Allons donc plus loin.
S’agissant de la sécurité du consommateur, qui relève d’une préoccupation légitime, sachez, monsieur Raoul, que le code de la consommation s’applique à toutes les entreprises, quelle que soit leur forme. L’auto-entrepreneur devra donc lui aussi le respecter, notamment son titre Ier, dans les mêmes conditions que n’importe quel autre entrepreneur. De même, l’obligation de souscrire une assurance en responsabilité civile s’imposera également à l’auto-entrepreneur.
Ce régime est donc celui de l’ouverture, de la liberté, conçu afin de donner leur chance à ceux qui, dans les quartiers, ne l’ont parfois pas eue. Nous voulons leur permettre de démarrer une activité, nous voulons aussi donner aux salariés la possibilité de compléter leur revenu par une activité exercée – en dehors de leurs heures de travail salarié, bien entendu ! – par exemple sur Internet, nous voulons enfin offrir aux retraités une chance de se créer une source de revenus complémentaires.
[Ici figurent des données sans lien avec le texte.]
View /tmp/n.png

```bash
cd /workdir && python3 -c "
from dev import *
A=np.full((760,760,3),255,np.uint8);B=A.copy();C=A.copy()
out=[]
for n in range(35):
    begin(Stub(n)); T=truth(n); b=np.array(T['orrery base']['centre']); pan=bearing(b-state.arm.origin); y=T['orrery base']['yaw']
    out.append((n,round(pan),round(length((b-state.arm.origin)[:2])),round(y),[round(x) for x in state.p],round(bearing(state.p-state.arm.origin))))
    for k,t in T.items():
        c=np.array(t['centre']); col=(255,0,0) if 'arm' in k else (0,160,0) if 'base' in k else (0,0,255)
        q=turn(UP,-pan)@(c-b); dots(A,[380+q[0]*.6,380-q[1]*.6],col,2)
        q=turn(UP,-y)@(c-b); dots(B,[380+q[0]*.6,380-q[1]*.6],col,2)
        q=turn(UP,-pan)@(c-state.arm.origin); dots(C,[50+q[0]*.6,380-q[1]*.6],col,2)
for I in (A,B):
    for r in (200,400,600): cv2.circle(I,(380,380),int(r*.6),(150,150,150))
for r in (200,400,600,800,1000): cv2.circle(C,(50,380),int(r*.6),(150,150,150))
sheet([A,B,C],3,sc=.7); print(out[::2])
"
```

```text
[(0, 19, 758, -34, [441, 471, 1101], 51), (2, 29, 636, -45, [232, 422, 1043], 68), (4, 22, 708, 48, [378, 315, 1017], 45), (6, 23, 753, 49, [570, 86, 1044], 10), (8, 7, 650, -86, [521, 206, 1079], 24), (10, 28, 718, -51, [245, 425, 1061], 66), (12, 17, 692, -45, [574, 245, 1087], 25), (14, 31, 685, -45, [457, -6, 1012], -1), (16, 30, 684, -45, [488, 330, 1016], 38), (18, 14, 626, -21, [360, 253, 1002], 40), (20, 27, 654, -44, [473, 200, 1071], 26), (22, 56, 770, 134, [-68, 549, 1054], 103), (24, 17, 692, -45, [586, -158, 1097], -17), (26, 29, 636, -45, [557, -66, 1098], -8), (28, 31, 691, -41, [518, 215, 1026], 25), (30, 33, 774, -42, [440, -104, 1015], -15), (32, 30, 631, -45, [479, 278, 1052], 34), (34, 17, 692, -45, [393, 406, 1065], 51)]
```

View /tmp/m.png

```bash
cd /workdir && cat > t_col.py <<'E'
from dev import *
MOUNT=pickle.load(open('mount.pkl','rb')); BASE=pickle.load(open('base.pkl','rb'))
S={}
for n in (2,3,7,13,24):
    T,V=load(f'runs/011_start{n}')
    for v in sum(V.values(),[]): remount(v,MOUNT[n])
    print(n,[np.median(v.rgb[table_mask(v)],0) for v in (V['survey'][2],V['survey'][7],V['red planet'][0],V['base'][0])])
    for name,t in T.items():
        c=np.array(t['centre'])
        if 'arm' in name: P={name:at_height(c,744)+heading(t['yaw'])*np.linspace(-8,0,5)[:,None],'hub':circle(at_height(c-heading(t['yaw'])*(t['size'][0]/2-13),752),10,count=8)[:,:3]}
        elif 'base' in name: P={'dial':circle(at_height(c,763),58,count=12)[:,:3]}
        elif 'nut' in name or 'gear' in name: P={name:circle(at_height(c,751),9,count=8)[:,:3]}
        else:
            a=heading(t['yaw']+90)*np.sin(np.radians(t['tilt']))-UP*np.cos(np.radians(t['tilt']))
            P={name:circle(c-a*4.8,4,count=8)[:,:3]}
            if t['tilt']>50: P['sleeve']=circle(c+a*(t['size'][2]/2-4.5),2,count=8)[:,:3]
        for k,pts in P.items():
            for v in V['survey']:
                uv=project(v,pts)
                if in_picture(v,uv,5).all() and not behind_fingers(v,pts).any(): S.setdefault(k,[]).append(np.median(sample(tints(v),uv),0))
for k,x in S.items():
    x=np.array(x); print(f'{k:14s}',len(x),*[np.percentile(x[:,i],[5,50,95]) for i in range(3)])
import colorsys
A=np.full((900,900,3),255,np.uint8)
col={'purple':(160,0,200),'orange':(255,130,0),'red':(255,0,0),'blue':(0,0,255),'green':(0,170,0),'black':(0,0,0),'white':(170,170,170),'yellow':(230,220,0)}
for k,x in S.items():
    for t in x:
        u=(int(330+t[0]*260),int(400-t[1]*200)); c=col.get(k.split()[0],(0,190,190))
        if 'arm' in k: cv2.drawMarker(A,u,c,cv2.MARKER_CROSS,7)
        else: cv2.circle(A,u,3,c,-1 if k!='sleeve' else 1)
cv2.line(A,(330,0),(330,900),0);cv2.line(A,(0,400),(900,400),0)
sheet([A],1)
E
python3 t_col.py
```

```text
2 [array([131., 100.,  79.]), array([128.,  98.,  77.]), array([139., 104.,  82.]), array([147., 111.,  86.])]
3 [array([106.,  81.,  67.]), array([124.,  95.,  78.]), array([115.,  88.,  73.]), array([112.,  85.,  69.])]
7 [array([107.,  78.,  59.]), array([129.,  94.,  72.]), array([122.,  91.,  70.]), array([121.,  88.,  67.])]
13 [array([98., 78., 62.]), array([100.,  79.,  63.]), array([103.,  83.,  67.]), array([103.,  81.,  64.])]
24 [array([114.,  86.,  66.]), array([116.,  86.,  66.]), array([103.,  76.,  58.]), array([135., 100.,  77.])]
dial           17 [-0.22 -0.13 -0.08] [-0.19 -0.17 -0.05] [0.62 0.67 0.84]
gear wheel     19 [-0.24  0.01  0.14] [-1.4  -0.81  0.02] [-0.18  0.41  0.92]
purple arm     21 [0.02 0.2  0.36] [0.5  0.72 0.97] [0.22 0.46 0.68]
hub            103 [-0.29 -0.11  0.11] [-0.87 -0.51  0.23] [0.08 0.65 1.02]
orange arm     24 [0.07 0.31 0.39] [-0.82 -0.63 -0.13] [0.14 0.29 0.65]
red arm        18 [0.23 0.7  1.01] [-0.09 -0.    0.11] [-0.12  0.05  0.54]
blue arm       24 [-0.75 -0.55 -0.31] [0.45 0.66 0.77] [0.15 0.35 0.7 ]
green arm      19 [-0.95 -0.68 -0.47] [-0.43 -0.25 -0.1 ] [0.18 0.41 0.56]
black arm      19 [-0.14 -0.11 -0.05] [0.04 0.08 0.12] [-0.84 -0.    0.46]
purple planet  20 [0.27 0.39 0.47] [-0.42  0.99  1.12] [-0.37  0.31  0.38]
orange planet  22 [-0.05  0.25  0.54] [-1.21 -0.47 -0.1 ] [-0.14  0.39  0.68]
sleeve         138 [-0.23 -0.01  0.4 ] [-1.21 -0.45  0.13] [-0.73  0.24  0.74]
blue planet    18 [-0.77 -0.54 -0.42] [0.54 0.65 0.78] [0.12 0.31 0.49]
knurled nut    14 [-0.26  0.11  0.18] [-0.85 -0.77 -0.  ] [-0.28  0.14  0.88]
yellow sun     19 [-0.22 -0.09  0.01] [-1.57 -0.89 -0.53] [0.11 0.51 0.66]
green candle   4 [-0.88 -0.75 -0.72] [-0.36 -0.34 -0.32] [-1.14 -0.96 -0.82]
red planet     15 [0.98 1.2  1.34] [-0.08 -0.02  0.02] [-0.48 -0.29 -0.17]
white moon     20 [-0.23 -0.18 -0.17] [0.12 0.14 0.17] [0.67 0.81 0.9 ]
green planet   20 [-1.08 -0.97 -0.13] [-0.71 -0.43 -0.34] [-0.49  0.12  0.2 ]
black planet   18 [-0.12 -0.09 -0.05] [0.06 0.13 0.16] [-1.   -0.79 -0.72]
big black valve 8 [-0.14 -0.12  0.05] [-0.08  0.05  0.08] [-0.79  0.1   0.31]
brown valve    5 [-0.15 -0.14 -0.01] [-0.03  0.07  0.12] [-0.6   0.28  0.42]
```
J’ai la conviction qu’il s’agit d’un régime moderne, qui sera la marque, si vous le décidez, de la volonté de rendre notre société plus ouverte, plus libre, de donner leur chance à toutes celles et à tous ceux qui veulent entreprendre et créer une activité. Nous en avons bien besoin ! (Bravo ! et applaudissements sur les travées de l’UMP.)
Pour toutes les raisons que je viens d’exposer, le Gouvernement ne peut qu’être défavorable à l’amendement n° 911, qui vise à supprimer tout ou partie de la loi TEPA, et à l’amendement n° 325, qui tend à limiter à trois ans la durée du régime social des auto-entrepreneurs.
J’indiquerai à M. Jacques Blanc que, comme l’a rappelé à juste titre M. Laurent Béteille, soit le dispositif marche, soit il ne marche pas.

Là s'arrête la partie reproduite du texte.